Just before she won the Academy Award for Best Original Song, I watched Lady Gaga dazzle the live audience with a pitch perfect performance of her hit “Shallow.” From her stage skills to her vocal ability, the talented performer made it all look so easy.
When we see people performing at the top of their fields— from Broadway to business—they often make it look simple. But people who achieve Lady Gaga levels of success arrive at the top by way of rigorous training. They refuse the elevator, preferring to take the stairs.
The romantic notion of a wildly talented genius who effortlessly reaches the epitome of achievement has about as much practical validity as the Easter Bunny. Rather, it’s the unglamorous, repetitive practice regimen that unlocks creative brilliance.
Stefani Joanne Angelina Germanotta, now known as Lady Gaga, was born on March 28, 1986, into an Italian American family in New York. Her ascent to stardom was less about raw talent and more closely aligned with her relentless work ethic. She began playing piano at age four and became driven to become a star before her tiny legs could reach the piano pedals. In a 2009 interview, she told a London reporter, “I’ve always been famous—you just didn’t know it yet!” She already viewed success as part of her being, which drove her to extreme levels of training and practice.
While her elaborate outfits and theatrical performances may appear to be the child of whimsy, Lady Gaga is meticulous and deliberate about every aspect of her music and brand. Growing up, she spent hours honing her craft. Pushing aside the customary pleasures of childhood, she studied piano, singing, and dance with the intensity of a Zen monk. When she wasn’t practicing performance skills, she studied the legends of fashion design, theatrical staging, choreography, and visual artists. Her training inputs were a strange mix—from David Bowie to Bach, from Andy Warhol to Cher. She drew inspiration from an eclectic mix of artists, later weaving their ideas together into her own unique style.
“To be completely candid, the creative process is approximately fifteen minutes of vomiting my creative ideas,” Lady Gaga said in a 2011 Gagavision interview. “It all happens in approximately fifteen minutes of this giant regurgitation of my thoughts and feelings, and then there are days, months, and years spent fine-tuning.” To put this in perspective, if creating a hit Gaga song takes five hundred hours in total, the ideation process is only .05 percent while the vast majority of her creative time is spent shaping and refining her work. And if you include the thousands of hours she invested in deliberate practice before the song was initially spewed onto the page, the contrast would be even more glaring.

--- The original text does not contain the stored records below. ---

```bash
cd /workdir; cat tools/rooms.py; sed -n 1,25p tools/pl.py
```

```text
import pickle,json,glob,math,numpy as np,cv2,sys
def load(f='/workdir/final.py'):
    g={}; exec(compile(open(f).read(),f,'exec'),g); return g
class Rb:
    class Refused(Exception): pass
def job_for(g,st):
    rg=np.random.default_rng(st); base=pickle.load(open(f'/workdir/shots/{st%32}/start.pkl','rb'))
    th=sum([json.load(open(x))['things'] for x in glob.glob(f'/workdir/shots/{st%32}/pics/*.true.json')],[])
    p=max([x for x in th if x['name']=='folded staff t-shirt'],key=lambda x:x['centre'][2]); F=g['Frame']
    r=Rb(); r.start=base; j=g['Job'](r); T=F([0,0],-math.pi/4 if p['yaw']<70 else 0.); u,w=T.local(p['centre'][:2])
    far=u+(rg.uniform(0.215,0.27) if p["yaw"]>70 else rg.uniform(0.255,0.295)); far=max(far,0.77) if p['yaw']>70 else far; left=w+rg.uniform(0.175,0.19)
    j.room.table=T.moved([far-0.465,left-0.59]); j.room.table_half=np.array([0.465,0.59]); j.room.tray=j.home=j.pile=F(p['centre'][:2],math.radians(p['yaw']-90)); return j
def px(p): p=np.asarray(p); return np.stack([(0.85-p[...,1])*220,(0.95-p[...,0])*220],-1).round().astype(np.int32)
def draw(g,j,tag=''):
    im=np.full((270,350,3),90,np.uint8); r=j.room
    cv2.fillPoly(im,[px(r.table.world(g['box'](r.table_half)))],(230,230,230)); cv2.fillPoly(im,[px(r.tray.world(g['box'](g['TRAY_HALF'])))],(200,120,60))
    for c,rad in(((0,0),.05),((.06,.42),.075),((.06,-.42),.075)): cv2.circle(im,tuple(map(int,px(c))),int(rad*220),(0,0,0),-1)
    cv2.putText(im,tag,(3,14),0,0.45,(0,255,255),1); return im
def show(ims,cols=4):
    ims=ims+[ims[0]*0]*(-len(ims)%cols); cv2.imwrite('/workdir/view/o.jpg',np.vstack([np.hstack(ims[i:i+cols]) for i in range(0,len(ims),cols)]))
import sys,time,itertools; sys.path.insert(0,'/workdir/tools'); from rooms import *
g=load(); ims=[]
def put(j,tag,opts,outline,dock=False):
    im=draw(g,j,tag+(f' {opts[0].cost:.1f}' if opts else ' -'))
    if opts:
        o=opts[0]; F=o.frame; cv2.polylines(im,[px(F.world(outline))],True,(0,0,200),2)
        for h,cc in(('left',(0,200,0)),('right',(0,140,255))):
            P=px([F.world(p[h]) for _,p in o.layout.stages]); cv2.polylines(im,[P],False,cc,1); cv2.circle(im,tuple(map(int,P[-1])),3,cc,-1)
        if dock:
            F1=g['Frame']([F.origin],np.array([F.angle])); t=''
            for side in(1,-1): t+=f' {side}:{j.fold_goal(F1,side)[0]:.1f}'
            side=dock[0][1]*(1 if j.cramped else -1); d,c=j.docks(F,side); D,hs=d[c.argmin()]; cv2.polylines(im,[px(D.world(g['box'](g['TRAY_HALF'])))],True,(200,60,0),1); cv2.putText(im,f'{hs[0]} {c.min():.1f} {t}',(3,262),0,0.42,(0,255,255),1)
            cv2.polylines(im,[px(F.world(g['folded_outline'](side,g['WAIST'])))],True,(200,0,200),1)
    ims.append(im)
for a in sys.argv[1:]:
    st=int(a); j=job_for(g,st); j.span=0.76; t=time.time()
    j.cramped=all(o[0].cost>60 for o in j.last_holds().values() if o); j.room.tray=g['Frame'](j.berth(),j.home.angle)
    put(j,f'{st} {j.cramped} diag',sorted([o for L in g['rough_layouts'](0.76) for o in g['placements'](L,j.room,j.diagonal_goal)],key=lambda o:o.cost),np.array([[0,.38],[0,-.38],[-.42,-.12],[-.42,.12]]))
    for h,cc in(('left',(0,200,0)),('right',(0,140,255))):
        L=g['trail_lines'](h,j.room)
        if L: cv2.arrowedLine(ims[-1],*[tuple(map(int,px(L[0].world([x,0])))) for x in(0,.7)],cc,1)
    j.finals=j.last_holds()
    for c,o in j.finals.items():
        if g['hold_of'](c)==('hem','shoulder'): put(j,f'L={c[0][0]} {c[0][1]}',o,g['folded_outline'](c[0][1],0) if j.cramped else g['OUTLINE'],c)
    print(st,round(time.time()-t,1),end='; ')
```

It’s the ritual of refinement that’s often the difference between mediocre and legendary work.
It’s been said that the one thing all great authors have in common is lousy first drafts. The difference between a bad book, a decent book, and a breakaway bestseller is often directly linked to the amount of time invested in the refinement stage. When a writer quickly dumps her ideas onto a page and ships them to print, the end result isn’t usually her best work. In contrast, her masterpiece comes by doing the reps in the unglamorous and painstaking process of refinement.
We all know that doing the reps is required to build physical muscle mass in the gym. Regrettably, none of us are born with “six-pack abs.” Yet most of us garble the translation when it comes to creativity, thinking that it is a fixed talent rather than a malleable skill. And skills of any kind only become deeply ingrained by way of repetition.
At age sixteen, Stefani began working with famed vocal coach Don Lawrence, who had also worked with Billy Joel, Christina Aguilera, and Mick Jagger. Behind the glitz of her dramatic performances, Lady Gaga still does the reps and continues to work with Lawrence. For a single high-profile performance in 2017, she trained with her coach every single day for six months leading up to the show.
Today, her training regimen continues with enviable discipline and consistency. To keep up with the physical demands of the job, she exercises five days a week doing yoga, Pilates, and strength training. She carves out time to write music and rehearse daily. Lady Gaga is the product of intense and consistent practice, an amalgamation of her countless hours doing the reps. Each Big Little Breakthrough she achieved fused together into the megastar we now love. In the words of Aristotle, “We are what we repeatedly do. Excellence, then, is not an act but a habit.”
Bestselling author Seth Godin might have put it best when he said, “Lots and lots of people are creative when they feel like it, but you are only going to become a professional if you do it when you’re not in the mood.”